Accepting that your employees are humans might mean making allowances for parents while they pick up their kids, or for Zoomers to take their animals to the vet. It’s about work-life balance. Maybe some employees have longer commute times or don’t own a car and don’t want to get on a filthy train. The list of vulnerabilities that make us human is endless – and that’s OK! A good leader doesn’t have to know and anticipate every scenario, but there are some skills that you can work on to strengthen your trust muscle.
Questions to ask yourself to evaluate your ability to think about individual considerations:
- Do your employees share openly and freely their concerns to leadership?
- Does your leadership team listen and ask questions to ensure they understand their employee’s perspective?
- Do you know if your employees do their best work when in the office or working remotely?

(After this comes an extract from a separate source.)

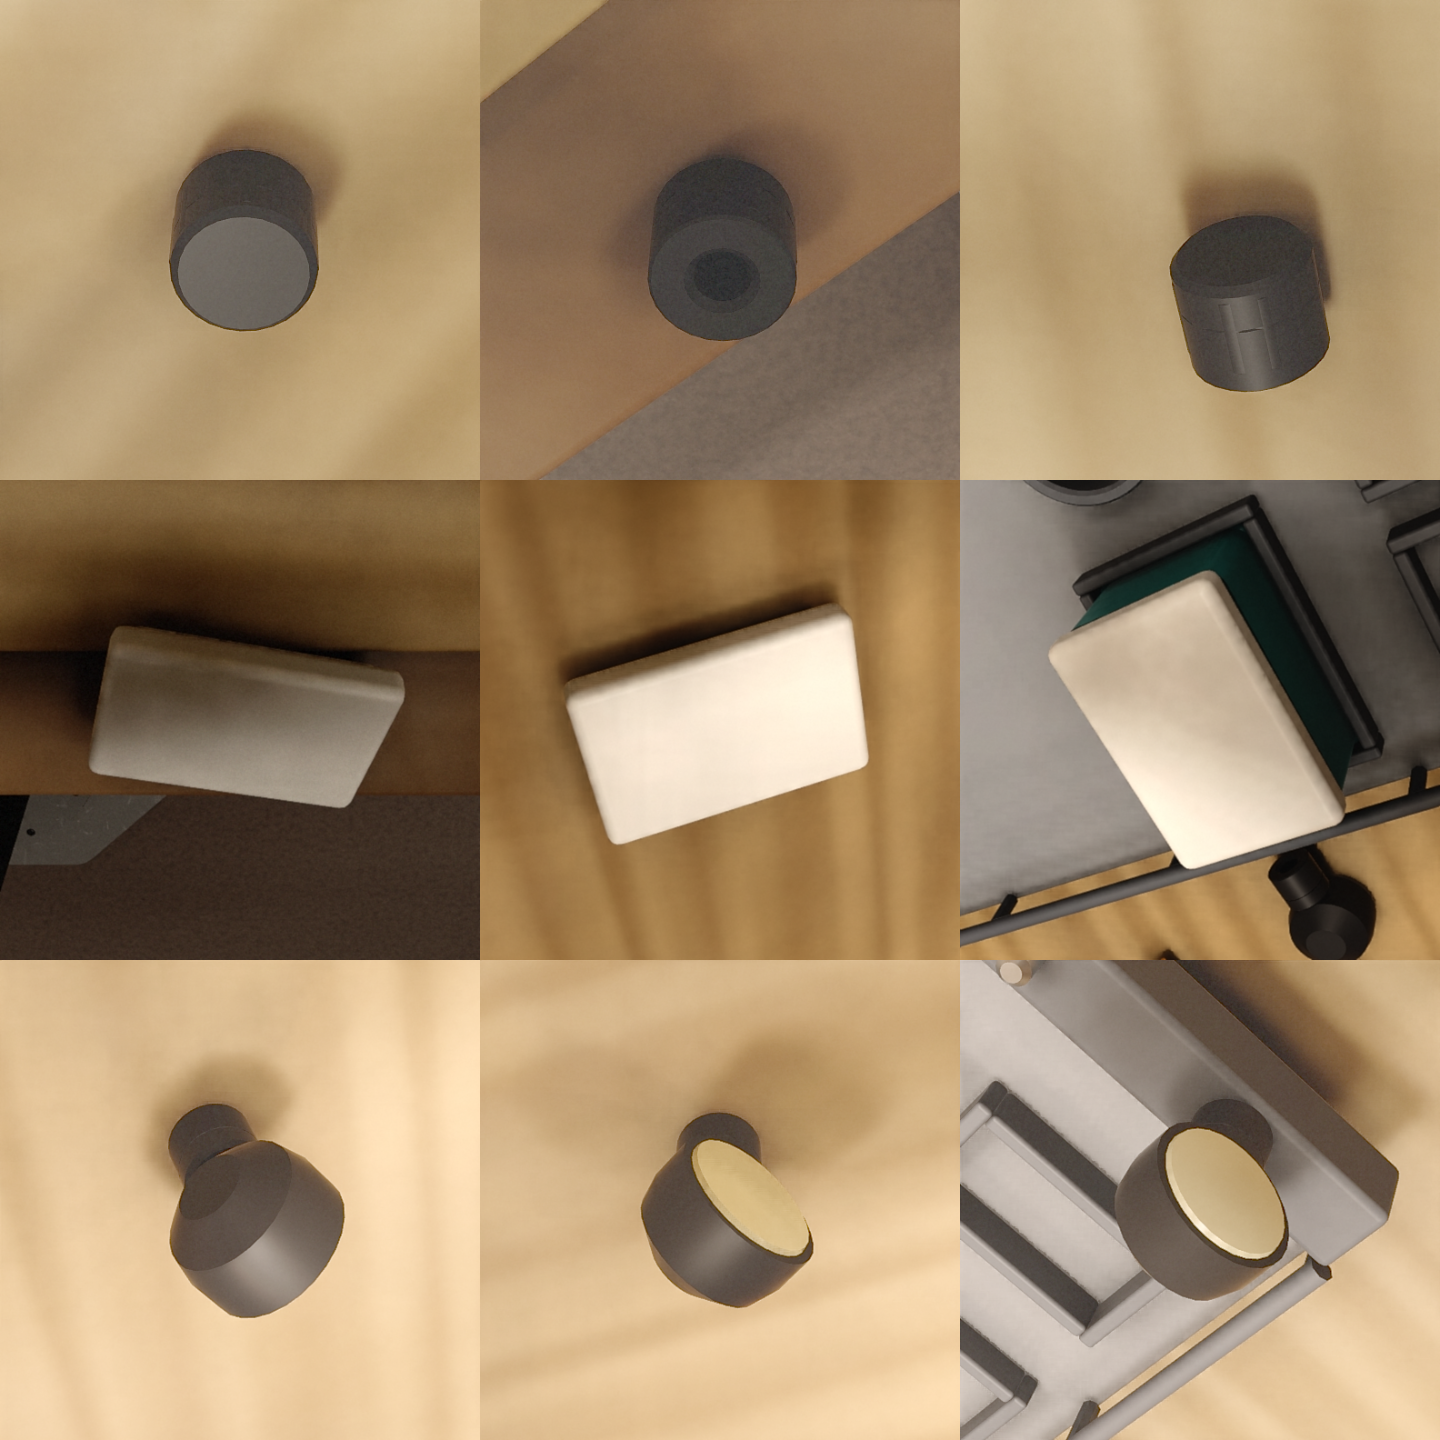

Trust is an expensive skill to remain underdeveloped. In fact, on average, employees make up about 70% of an organization’s expenses. Creating a physical and metaphysical environment for your employees that conveys trust and psychological well-being is one of the keys to not only retention, but also attracting new talent. While creating a trust-filled environment can feel daunting initially, there are ways to tell your employees you trust them without actually telling them (but also tell them, trust me, they’ll like hearing it). One way to set it and forget it (again, hyperbole, do NOT forget it) is by letting your physical office space do some of the heavy lifting for you. Have you ever stopped to wonder how exactly your office space can affect your company culture?
For instance, adding a gym, a mother’s room, or even creating a welcoming break room can communicate to employees that you are sensitive to their need for comfort, and are willing to put that before their ability to produce.
Based on current average market rent for Class A and Class B properties in the greater downtown Denver area, an organization will spend $7,532 per employee per year on real estate, according to Tributary Real Estate (2021). Your real estate investment strategy should focus on creating the most intentional space possible. Consider all the ways designing a space can benefit your employees. Thoughtful additions can help communicate to your employees that you trust and value them while acknowledging and respecting that they are humans first.
Questions to ask yourself to evaluate the usability of your space over the last several months:
- Are you satisfied with how your space is being used?
- Is there a way for you to maximize your investment while ensuring you have a space that helps your workforce thrive?
Remember: You’re not alone. There are thousands of people sorting through similar thoughts, challenges and griefs right now. It’s important to remember that YOU are also human first. Be sensitive to your own needs and vulnerabilities right now. Put your oxygen mask on before you try to help your employees. And remember that there is help – there are experts out there who can help you shape your company culture, build trust among employees, and design a space that demonstrates trust and humanity.
It doesn’t matter when you return to your office – the opportunity you have as a leader is in answering this question: What does trust look like in my company and how does it translate into our office?
Now is the time to explore building more trusting relationships across your organization to ensure the satisfaction, inspiration and productivity of your people.